Why hunting wolves is such a touchy subject

"Our findings challenge traditional assumptions about regional differences and suggest a strong role for social identity in why people support or oppose wildlife management practices," says Meredith Gore. (Credit: G. L. Kohuth/Michigan State)

Two recent studies consider the attitudes and identities that shape the debate over wolf-hunting.

The first study, published in the Journal of Wildlife Management, looks at how perceptions of power and scientific knowledge affect decisions about hunting wolves.

The results indicate that tension between public attitudes about local knowledge, as well as politics and science, can drive conflict among Michigan residents’ stances regarding wolf-hunting, says Meredith Gore, associate professor of fisheries and wildlife at Michigan State University and co-lead author of the study.

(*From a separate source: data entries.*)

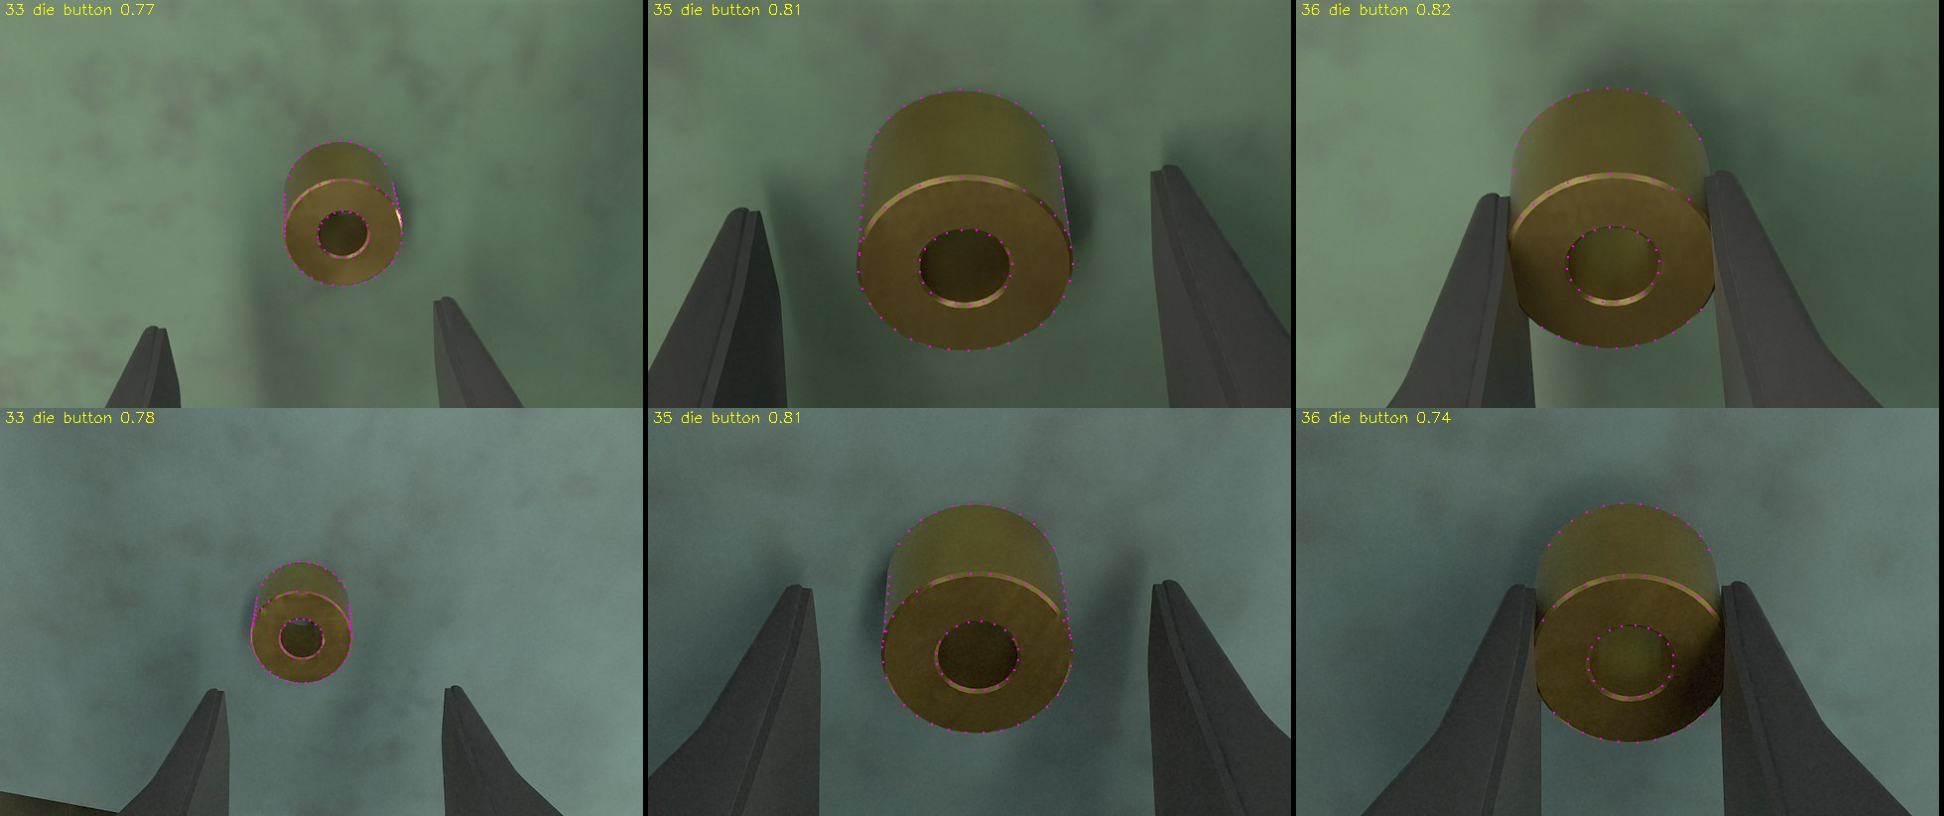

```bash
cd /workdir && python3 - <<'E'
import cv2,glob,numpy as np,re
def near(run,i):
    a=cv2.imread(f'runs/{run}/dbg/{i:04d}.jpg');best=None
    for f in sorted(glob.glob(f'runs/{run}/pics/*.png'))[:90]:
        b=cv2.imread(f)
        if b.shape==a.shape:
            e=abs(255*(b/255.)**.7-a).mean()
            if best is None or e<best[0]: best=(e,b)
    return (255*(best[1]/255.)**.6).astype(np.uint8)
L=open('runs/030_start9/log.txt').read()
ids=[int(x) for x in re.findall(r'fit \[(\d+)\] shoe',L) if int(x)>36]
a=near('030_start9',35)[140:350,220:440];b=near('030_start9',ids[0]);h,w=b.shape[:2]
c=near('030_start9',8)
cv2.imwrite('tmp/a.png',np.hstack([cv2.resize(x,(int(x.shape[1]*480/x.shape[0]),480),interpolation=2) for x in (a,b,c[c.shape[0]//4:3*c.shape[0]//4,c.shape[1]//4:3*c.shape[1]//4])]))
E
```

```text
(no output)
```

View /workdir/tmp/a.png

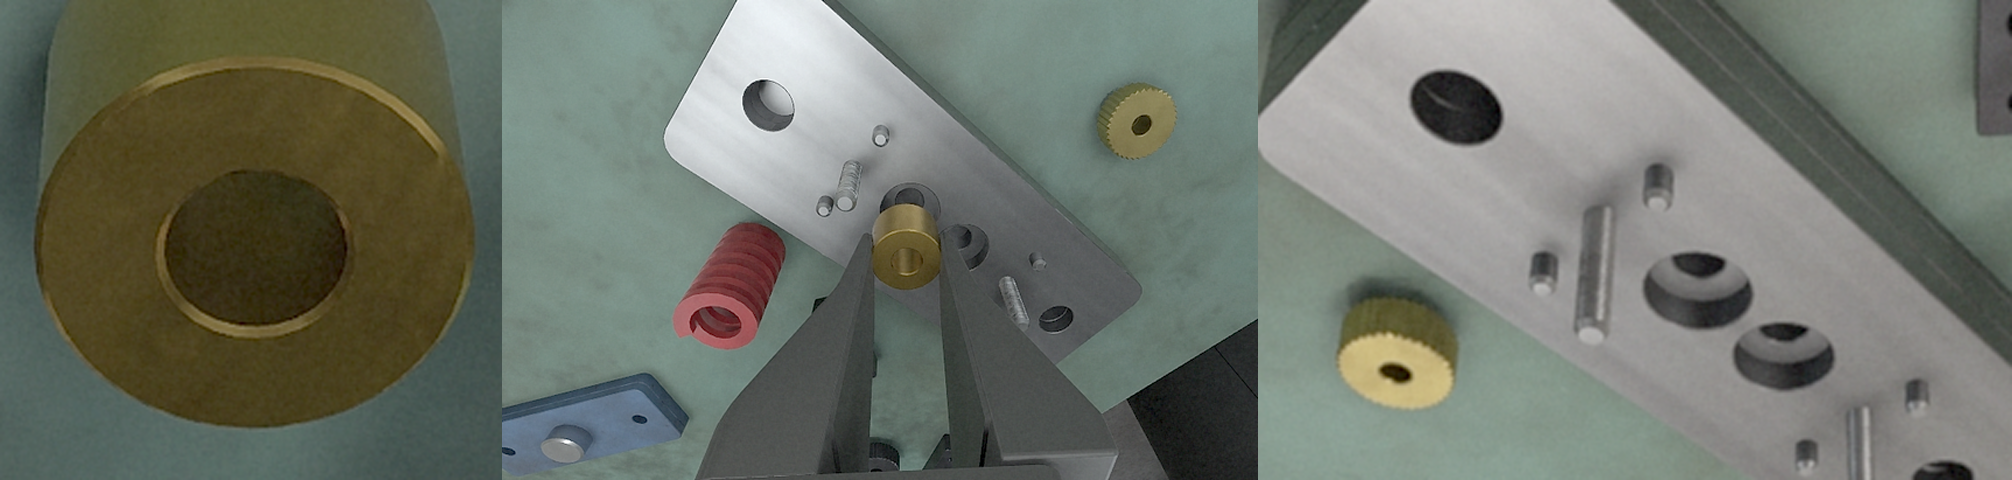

“Given the trend in wildlife management toward increased stakeholder input, finding solutions that approach science and politics as complementary, rather than competing, approaches may aid the public participation processes,” she says.

The findings shed light on why the voting and support for the issue appears to be muddled, at least in terms of traditional quantifiers. Knowing these splits explain, in part, why the issue won’t likely be resolved by swaying the pro- or anti-hunting vote.

Gore and Michelle Lute, former Michigan State fisheries and wildlife graduate student and co-lead author who’s now at Indiana University, unearthed these disparities by conducting in-depth interviews with many stakeholders close to the wolf debate.

Rather than trying to prove a specific theory, the researchers allowed the interviews to reveal the main criteria driving the issue.

Four big concerns

The researchers unearthed four themes and offered potential solutions to each.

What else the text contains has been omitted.